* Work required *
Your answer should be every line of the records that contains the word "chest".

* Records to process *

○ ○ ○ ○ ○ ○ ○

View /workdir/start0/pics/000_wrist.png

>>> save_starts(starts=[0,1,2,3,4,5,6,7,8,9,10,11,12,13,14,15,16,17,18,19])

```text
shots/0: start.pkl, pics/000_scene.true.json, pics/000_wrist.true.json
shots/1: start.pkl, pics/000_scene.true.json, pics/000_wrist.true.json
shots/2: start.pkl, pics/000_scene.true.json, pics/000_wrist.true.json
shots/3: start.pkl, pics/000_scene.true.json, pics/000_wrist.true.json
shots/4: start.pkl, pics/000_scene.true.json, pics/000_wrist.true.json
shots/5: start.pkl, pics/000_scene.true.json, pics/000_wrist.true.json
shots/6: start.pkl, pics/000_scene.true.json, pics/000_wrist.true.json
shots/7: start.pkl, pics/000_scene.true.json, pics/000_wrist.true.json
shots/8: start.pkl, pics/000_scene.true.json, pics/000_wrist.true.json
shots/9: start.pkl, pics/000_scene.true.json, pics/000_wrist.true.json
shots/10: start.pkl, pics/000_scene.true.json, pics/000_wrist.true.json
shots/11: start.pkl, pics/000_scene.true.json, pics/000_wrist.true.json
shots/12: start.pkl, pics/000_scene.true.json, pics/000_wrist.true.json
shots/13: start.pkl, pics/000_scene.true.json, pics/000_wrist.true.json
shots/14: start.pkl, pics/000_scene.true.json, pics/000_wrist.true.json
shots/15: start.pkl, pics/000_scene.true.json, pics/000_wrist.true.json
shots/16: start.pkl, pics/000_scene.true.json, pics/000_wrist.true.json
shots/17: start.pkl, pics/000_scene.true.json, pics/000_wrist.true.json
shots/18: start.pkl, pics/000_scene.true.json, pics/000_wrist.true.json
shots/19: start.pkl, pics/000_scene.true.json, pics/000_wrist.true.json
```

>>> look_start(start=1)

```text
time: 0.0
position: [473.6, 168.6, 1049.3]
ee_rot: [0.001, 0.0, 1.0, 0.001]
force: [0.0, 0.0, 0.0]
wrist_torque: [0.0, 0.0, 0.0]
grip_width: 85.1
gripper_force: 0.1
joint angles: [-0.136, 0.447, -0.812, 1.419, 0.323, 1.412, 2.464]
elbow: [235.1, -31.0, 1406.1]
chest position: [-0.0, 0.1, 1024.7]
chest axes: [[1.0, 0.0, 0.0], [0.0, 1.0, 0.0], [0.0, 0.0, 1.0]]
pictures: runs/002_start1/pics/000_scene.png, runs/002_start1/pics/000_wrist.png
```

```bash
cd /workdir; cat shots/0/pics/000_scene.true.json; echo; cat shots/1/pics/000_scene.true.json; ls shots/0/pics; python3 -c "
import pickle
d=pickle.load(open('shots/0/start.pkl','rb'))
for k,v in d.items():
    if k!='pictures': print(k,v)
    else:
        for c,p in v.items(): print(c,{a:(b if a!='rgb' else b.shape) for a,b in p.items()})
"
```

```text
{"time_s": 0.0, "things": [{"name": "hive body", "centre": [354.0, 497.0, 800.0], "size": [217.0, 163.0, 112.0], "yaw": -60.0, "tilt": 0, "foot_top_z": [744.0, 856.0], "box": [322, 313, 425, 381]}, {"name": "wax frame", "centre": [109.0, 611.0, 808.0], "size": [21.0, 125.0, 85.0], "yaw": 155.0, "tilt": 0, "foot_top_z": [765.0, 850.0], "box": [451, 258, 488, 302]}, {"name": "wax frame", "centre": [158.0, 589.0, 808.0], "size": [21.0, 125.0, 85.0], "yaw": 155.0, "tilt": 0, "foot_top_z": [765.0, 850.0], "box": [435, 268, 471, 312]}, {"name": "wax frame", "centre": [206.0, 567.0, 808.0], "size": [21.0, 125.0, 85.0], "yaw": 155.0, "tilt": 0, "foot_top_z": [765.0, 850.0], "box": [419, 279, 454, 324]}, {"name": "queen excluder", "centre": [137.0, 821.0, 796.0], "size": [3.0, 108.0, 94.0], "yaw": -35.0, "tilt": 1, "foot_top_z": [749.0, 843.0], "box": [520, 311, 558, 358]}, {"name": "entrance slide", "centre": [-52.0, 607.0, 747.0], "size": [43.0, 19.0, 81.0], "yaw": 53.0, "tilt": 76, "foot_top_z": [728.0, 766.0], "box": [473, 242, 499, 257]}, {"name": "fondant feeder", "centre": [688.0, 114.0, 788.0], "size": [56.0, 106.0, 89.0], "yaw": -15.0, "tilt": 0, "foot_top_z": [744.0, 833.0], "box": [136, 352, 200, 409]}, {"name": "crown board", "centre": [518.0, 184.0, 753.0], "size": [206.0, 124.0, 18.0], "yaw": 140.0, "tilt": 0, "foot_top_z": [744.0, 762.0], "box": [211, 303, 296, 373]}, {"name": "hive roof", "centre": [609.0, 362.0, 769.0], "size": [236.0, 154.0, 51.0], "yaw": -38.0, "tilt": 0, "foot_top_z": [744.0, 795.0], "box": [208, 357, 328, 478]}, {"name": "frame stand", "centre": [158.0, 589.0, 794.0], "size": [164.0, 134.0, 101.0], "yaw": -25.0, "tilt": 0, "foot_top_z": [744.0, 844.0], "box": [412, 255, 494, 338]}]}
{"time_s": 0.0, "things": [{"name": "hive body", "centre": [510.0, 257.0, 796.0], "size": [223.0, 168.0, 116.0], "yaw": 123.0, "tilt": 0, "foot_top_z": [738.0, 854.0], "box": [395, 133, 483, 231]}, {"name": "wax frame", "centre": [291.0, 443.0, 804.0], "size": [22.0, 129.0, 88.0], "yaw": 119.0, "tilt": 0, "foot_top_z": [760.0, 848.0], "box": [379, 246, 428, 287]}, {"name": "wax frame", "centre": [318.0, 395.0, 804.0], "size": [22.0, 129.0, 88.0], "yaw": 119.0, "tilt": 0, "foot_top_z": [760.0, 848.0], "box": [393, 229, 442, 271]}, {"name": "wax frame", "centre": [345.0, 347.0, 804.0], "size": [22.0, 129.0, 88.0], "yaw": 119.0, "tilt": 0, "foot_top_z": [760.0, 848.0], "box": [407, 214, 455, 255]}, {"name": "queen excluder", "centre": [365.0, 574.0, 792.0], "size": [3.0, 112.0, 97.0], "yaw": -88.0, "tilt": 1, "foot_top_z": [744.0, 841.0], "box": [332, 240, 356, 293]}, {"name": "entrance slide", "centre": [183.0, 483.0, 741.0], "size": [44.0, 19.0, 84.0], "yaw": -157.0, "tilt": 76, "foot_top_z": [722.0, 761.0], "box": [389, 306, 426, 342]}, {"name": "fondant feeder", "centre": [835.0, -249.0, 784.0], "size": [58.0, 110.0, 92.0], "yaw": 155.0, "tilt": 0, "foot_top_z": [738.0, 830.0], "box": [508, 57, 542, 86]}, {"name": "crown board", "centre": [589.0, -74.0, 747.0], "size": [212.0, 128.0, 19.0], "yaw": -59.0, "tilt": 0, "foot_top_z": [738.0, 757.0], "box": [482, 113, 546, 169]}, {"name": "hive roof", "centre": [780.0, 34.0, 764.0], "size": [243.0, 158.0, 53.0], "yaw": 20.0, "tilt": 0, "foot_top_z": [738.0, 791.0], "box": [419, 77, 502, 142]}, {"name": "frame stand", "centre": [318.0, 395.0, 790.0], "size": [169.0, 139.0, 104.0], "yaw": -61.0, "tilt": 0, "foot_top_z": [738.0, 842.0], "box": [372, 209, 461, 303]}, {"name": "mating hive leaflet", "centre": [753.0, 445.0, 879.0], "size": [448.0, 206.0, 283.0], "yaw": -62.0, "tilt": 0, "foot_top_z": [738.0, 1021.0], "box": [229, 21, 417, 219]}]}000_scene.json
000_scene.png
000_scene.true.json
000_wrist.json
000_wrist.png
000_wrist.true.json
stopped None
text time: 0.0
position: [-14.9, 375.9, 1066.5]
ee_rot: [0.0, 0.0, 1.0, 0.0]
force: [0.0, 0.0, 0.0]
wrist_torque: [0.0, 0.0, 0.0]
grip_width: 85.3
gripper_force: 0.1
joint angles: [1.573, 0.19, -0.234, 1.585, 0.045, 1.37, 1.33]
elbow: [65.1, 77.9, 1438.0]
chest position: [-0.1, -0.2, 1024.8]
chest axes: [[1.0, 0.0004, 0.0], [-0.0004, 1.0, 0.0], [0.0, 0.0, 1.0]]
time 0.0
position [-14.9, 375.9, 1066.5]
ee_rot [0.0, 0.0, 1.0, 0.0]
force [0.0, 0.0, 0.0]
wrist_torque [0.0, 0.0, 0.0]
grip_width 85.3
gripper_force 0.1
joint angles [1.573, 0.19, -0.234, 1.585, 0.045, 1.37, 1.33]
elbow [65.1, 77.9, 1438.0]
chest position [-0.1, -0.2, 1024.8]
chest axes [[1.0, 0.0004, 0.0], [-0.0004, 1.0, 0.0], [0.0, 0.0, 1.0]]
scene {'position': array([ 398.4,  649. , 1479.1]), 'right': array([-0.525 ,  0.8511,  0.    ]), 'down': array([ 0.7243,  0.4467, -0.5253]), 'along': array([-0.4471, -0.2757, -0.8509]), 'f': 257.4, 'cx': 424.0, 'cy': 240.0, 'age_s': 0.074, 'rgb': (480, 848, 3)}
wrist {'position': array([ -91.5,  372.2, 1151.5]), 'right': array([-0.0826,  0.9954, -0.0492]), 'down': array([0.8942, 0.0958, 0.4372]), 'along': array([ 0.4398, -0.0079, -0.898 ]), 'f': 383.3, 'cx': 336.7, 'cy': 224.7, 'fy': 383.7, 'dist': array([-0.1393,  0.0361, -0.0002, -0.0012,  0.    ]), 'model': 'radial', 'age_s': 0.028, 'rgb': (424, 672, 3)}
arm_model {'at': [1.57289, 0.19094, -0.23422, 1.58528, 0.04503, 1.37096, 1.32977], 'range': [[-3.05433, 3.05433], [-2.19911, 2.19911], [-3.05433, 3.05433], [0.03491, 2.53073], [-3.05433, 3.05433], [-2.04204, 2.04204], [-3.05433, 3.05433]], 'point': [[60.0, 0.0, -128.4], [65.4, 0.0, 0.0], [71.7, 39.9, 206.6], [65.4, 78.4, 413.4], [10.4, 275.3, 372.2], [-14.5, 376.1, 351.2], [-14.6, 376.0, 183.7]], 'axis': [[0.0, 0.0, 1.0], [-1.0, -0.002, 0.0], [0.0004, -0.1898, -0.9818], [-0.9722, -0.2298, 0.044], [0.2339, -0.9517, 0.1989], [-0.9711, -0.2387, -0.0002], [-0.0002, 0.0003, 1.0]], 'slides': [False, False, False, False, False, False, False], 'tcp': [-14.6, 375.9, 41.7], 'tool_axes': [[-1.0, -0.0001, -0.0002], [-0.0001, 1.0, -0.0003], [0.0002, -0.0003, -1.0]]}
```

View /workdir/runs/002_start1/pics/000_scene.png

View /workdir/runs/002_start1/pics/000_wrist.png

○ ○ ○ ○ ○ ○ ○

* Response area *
chest position: [-0.0, 0.1, 1024.7]
chest axes: [[1.0, 0.0, 0.0], [0.0, 1.0, 0.0], [0.0, 0.0, 1.0]]
chest position: [-0.1, -0.2, 1024.8]
chest axes: [[1.0, 0.0004, 0.0], [-0.0004, 1.0, 0.0], [0.0, 0.0, 1.0]]
chest position [-0.1, -0.2, 1024.8]
chest axes [[1.0, 0.0004, 0.0], [-0.0004, 1.0, 0.0], [0.0, 0.0, 1.0]]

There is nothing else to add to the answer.